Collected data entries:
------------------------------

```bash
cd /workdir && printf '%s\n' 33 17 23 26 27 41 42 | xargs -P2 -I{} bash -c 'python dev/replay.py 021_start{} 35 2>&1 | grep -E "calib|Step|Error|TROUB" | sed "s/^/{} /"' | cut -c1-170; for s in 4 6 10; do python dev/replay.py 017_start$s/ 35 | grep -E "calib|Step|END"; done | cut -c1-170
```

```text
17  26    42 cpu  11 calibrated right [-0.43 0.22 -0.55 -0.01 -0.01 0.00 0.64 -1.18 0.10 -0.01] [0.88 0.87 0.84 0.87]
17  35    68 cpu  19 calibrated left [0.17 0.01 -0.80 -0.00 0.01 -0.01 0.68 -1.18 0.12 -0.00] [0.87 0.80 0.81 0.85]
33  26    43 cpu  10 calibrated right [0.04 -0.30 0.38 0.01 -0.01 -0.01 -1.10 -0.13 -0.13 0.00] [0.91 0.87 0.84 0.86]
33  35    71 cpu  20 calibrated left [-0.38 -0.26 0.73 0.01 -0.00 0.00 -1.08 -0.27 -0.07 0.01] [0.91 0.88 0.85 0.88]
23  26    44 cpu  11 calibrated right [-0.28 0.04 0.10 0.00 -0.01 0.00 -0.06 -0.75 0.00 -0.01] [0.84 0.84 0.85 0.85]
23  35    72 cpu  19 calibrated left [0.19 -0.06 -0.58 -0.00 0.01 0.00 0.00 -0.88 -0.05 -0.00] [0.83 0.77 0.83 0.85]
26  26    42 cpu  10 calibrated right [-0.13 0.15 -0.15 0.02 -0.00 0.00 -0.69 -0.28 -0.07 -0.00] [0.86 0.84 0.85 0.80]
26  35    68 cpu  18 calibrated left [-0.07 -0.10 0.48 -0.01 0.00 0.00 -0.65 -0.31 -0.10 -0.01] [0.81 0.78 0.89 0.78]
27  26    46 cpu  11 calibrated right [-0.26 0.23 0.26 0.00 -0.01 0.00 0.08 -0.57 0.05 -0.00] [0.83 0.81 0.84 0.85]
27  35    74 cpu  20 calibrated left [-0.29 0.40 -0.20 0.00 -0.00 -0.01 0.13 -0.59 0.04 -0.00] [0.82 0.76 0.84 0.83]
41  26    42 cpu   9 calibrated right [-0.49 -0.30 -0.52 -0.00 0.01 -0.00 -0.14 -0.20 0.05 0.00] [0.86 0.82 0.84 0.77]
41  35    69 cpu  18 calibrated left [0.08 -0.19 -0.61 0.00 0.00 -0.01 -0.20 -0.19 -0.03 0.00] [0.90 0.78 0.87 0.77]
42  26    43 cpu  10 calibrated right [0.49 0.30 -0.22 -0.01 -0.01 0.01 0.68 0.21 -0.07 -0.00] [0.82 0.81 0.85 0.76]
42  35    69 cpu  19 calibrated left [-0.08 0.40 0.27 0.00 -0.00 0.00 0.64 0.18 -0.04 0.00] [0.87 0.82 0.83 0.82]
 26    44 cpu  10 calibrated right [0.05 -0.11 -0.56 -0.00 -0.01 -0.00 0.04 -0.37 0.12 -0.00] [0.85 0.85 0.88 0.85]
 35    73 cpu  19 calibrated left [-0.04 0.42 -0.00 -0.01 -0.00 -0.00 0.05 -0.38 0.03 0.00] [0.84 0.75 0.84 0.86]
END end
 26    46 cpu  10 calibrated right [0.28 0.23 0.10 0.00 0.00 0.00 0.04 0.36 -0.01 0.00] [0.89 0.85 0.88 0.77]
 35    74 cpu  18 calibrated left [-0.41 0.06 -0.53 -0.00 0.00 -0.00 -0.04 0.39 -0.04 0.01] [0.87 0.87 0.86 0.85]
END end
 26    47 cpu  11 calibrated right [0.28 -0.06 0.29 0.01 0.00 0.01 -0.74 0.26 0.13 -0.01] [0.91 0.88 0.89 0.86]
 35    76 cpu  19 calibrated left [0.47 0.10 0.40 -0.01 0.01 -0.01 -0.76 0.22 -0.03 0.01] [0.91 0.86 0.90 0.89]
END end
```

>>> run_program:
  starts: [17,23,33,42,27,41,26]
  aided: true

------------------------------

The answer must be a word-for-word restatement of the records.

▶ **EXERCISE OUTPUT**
```bash
cd /workdir && printf '%s\n' 33 17 23 26 27 41 42 | xargs -P2 -I{} bash -c 'python dev/replay.py 021_start{} 35 2>&1 | grep -E "calib|Step|Error|TROUB" | sed "s/^/{} /"' | cut -c1-170; for s in 4 6 10; do python dev/replay.py 017_start$s/ 35 | grep -E "calib|Step|END"; done | cut -c1-170
```

```text
17  26    42 cpu  11 calibrated right [-0.43 0.22 -0.55 -0.01 -0.01 0.00 0.64 -1.18 0.10 -0.01] [0.88 0.87 0.84 0.87]
17  35    68 cpu  19 calibrated left [0.17 0.01 -0.80 -0.00 0.01 -0.01 0.68 -1.18 0.12 -0.00] [0.87 0.80 0.81 0.85]
33  26    43 cpu  10 calibrated right [0.04 -0.30 0.38 0.01 -0.01 -0.01 -1.10 -0.13 -0.13 0.00] [0.91 0.87 0.84 0.86]
33  35    71 cpu  20 calibrated left [-0.38 -0.26 0.73 0.01 -0.00 0.00 -1.08 -0.27 -0.07 0.01] [0.91 0.88 0.85 0.88]
23  26    44 cpu  11 calibrated right [-0.28 0.04 0.10 0.00 -0.01 0.00 -0.06 -0.75 0.00 -0.01] [0.84 0.84 0.85 0.85]
23  35    72 cpu  19 calibrated left [0.19 -0.06 -0.58 -0.00 0.01 0.00 0.00 -0.88 -0.05 -0.00] [0.83 0.77 0.83 0.85]
26  26    42 cpu  10 calibrated right [-0.13 0.15 -0.15 0.02 -0.00 0.00 -0.69 -0.28 -0.07 -0.00] [0.86 0.84 0.85 0.80]
26  35    68 cpu  18 calibrated left [-0.07 -0.10 0.48 -0.01 0.00 0.00 -0.65 -0.31 -0.10 -0.01] [0.81 0.78 0.89 0.78]
27  26    46 cpu  11 calibrated right [-0.26 0.23 0.26 0.00 -0.01 0.00 0.08 -0.57 0.05 -0.00] [0.83 0.81 0.84 0.85]
27  35    74 cpu  20 calibrated left [-0.29 0.40 -0.20 0.00 -0.00 -0.01 0.13 -0.59 0.04 -0.00] [0.82 0.76 0.84 0.83]
41  26    42 cpu   9 calibrated right [-0.49 -0.30 -0.52 -0.00 0.01 -0.00 -0.14 -0.20 0.05 0.00] [0.86 0.82 0.84 0.77]
41  35    69 cpu  18 calibrated left [0.08 -0.19 -0.61 0.00 0.00 -0.01 -0.20 -0.19 -0.03 0.00] [0.90 0.78 0.87 0.77]
42  26    43 cpu  10 calibrated right [0.49 0.30 -0.22 -0.01 -0.01 0.01 0.68 0.21 -0.07 -0.00] [0.82 0.81 0.85 0.76]
42  35    69 cpu  19 calibrated left [-0.08 0.40 0.27 0.00 -0.00 0.00 0.64 0.18 -0.04 0.00] [0.87 0.82 0.83 0.82]
 26    44 cpu  10 calibrated right [0.05 -0.11 -0.56 -0.00 -0.01 -0.00 0.04 -0.37 0.12 -0.00] [0.85 0.85 0.88 0.85]
 35    73 cpu  19 calibrated left [-0.04 0.42 -0.00 -0.01 -0.00 -0.00 0.05 -0.38 0.03 0.00] [0.84 0.75 0.84 0.86]
END end
 26    46 cpu  10 calibrated right [0.28 0.23 0.10 0.00 0.00 0.00 0.04 0.36 -0.01 0.00] [0.89 0.85 0.88 0.77]
 35    74 cpu  18 calibrated left [-0.41 0.06 -0.53 -0.00 0.00 -0.00 -0.04 0.39 -0.04 0.01] [0.87 0.87 0.86 0.85]
END end
 26    47 cpu  11 calibrated right [0.28 -0.06 0.29 0.01 0.00 0.01 -0.74 0.26 0.13 -0.01] [0.91 0.88 0.89 0.86]
 35    76 cpu  19 calibrated left [0.47 0.10 0.40 -0.01 0.01 -0.01 -0.76 0.22 -0.03 0.01] [0.91 0.86 0.90 0.89]
END end
```

>>> run_program:
  starts: [17,23,33,42,27,41,26]
  aided: true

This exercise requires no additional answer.